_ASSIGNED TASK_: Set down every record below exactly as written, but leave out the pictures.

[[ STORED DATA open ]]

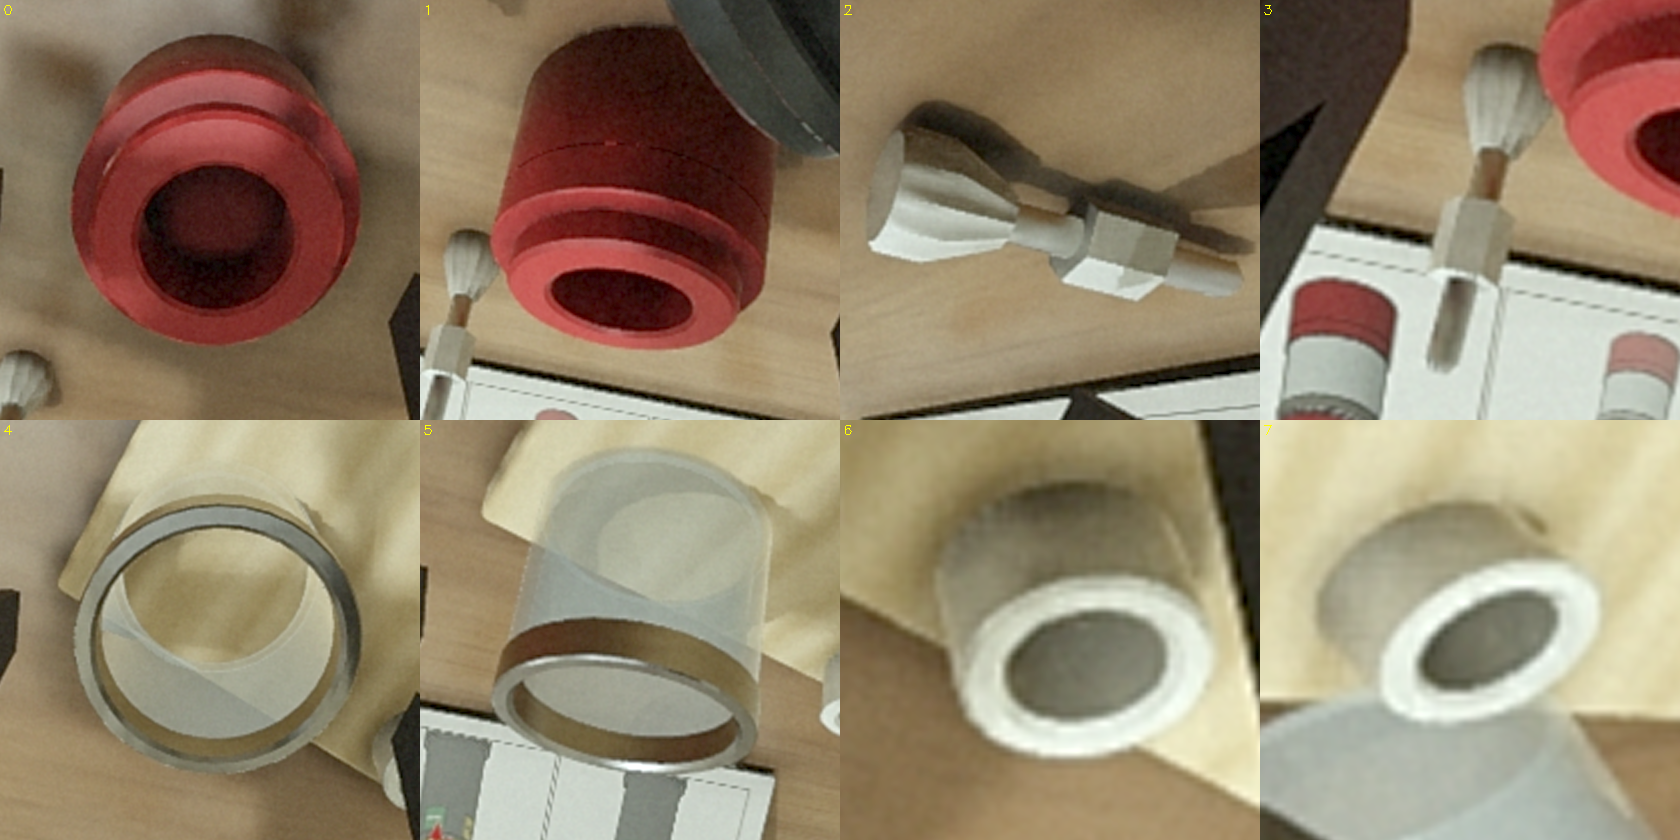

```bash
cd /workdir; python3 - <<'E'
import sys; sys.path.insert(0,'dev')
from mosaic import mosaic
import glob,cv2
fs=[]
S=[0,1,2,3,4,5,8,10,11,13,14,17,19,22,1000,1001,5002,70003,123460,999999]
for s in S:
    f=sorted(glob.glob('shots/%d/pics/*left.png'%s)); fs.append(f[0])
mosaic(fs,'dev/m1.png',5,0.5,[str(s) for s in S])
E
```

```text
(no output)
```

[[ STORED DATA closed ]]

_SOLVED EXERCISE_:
```bash
cd /workdir; python3 - <<'E'
import sys; sys.path.insert(0,'dev')
from mosaic import mosaic
import glob,cv2
fs=[]
S=[0,1,2,3,4,5,8,10,11,13,14,17,19,22,1000,1001,5002,70003,123460,999999]
for s in S:
    f=sorted(glob.glob('shots/%d/pics/*left.png'%s)); fs.append(f[0])
mosaic(fs,'dev/m1.png',5,0.5,[str(s) for s in S])
E
```

```text
(no output)
```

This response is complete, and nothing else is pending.